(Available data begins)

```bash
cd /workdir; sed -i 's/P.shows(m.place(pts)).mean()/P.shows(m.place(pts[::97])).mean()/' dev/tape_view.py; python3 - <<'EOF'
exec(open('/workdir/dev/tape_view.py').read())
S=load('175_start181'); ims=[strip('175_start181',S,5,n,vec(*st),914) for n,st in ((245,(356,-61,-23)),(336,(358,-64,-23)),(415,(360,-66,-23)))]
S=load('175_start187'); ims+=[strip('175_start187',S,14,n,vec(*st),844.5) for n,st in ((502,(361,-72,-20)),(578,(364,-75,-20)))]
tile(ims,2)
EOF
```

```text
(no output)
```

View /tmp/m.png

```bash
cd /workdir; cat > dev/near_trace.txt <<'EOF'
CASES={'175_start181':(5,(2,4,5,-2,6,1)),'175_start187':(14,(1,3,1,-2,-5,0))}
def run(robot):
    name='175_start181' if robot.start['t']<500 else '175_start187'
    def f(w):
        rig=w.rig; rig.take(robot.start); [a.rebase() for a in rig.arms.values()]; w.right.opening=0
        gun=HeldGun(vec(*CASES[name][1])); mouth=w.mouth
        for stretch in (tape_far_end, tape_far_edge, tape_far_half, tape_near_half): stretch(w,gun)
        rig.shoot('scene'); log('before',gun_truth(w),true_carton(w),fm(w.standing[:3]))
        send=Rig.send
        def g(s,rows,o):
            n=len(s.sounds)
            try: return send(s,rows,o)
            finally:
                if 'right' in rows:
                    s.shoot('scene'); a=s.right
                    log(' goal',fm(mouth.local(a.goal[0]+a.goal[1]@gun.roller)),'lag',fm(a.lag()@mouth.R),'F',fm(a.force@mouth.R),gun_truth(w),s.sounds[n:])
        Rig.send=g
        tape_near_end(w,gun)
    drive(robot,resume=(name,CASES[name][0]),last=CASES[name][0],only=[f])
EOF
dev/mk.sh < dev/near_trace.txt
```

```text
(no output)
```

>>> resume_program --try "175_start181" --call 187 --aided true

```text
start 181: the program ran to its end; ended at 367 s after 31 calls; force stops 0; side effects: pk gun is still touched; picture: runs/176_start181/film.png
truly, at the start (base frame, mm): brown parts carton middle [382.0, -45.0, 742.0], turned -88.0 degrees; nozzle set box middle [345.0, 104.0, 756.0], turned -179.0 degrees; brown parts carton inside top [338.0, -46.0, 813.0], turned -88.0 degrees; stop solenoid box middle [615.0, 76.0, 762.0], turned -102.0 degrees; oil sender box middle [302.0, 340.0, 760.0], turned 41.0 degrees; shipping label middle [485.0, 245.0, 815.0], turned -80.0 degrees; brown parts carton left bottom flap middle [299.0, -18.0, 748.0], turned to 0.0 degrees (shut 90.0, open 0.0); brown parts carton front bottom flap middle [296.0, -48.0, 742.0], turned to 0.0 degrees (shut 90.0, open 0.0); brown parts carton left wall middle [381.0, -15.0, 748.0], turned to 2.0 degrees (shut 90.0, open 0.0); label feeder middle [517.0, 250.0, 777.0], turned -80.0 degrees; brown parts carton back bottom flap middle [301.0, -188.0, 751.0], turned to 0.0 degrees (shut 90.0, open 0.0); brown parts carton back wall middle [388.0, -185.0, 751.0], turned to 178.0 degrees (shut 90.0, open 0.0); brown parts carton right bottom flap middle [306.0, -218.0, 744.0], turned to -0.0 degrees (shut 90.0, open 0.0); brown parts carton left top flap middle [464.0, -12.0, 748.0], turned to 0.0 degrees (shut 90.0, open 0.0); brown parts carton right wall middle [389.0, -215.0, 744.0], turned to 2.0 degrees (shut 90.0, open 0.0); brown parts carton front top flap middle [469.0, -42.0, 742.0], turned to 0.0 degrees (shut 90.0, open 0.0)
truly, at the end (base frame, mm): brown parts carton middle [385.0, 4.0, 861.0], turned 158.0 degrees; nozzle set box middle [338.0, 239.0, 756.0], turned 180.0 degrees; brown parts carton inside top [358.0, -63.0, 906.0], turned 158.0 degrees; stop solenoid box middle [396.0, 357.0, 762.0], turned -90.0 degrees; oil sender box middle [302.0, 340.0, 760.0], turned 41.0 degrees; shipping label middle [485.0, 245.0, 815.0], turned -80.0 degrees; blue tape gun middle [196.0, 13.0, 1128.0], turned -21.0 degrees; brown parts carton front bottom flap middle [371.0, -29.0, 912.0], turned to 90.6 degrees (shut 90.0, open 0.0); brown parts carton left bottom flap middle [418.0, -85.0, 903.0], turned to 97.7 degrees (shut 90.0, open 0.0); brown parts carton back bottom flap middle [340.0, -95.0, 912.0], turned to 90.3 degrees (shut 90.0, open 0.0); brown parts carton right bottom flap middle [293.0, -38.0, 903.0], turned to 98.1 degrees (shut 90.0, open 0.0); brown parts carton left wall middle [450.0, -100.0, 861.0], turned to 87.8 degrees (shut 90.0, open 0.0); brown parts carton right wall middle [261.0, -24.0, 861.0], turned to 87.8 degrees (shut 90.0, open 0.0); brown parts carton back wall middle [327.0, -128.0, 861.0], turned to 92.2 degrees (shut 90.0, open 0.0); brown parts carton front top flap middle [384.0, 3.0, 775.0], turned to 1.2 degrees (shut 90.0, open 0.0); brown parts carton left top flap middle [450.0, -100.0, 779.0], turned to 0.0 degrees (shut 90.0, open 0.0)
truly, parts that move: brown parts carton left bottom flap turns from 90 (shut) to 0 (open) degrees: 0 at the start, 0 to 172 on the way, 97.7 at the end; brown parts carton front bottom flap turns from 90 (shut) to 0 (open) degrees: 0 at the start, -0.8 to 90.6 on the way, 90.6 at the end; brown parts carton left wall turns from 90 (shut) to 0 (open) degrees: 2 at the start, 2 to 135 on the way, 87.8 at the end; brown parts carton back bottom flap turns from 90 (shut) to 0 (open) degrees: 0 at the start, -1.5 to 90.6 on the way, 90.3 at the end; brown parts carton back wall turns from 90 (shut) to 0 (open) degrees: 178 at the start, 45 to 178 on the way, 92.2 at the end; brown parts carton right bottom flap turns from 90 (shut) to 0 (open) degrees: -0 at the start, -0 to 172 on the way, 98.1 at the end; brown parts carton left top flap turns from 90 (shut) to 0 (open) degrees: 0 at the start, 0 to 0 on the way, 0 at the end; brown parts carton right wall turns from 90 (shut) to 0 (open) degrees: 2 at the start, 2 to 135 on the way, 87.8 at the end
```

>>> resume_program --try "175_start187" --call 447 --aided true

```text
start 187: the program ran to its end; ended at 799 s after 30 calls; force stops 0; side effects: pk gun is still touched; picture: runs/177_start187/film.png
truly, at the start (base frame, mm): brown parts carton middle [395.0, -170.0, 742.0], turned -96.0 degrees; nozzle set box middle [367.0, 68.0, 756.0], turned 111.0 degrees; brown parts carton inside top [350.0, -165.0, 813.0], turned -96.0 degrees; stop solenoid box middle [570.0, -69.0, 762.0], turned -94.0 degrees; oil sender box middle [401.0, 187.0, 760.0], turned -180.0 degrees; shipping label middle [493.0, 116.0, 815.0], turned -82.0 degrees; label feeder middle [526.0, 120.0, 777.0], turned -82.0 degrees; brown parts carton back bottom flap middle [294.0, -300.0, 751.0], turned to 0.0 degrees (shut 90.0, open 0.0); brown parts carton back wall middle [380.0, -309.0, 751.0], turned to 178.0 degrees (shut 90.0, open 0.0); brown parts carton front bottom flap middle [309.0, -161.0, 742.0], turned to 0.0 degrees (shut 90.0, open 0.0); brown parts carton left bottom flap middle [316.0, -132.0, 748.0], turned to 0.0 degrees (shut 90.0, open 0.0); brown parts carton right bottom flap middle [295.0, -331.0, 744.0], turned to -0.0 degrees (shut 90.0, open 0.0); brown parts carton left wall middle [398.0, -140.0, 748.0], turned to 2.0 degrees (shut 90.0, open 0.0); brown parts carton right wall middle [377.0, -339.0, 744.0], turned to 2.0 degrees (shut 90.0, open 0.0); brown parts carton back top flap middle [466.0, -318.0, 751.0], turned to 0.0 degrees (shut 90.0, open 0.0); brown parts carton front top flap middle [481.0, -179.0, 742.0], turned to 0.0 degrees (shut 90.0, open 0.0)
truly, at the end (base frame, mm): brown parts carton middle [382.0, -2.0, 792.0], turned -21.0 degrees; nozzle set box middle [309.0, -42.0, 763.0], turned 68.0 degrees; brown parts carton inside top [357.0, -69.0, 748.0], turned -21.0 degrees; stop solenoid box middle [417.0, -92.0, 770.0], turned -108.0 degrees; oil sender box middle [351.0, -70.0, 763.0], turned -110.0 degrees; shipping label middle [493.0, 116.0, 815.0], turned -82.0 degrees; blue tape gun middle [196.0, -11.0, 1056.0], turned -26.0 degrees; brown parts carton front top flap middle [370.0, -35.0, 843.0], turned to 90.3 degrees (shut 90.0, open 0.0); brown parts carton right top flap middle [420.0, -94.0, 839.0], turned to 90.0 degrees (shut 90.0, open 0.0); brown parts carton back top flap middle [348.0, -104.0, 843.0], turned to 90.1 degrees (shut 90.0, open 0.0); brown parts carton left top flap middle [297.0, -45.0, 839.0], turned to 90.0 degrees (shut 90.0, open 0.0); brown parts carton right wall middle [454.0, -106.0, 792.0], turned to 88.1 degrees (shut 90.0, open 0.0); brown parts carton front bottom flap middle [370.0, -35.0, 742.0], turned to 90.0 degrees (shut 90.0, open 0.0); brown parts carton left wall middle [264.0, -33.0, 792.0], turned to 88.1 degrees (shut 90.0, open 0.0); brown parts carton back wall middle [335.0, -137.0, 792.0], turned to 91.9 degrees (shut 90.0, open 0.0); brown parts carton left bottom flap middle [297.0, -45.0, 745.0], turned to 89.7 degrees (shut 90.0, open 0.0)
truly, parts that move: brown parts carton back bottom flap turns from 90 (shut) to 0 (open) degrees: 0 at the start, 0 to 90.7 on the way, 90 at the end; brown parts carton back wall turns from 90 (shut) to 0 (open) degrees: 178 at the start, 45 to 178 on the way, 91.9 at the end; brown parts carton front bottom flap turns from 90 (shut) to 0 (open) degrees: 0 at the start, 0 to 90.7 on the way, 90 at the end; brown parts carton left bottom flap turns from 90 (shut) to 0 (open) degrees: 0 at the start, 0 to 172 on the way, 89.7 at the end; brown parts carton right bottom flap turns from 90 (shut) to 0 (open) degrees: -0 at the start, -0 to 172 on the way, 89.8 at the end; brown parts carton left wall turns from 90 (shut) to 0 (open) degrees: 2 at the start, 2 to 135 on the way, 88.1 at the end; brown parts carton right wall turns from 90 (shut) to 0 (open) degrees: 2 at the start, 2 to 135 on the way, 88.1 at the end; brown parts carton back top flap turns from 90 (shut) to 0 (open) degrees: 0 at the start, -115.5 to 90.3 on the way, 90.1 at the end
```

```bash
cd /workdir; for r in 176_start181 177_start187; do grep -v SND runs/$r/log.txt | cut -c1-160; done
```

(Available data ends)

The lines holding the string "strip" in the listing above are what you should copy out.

S=load('175_start181'); ims=[strip('175_start181',S,5,n,vec(*st),914) for n,st in ((245,(356,-61,-23)),(336,(358,-64,-23)),(415,(360,-66,-23)))]
S=load('175_start187'); ims+=[strip('175_start187',S,14,n,vec(*st),844.5) for n,st in ((502,(361,-72,-20)),(578,(364,-75,-20)))]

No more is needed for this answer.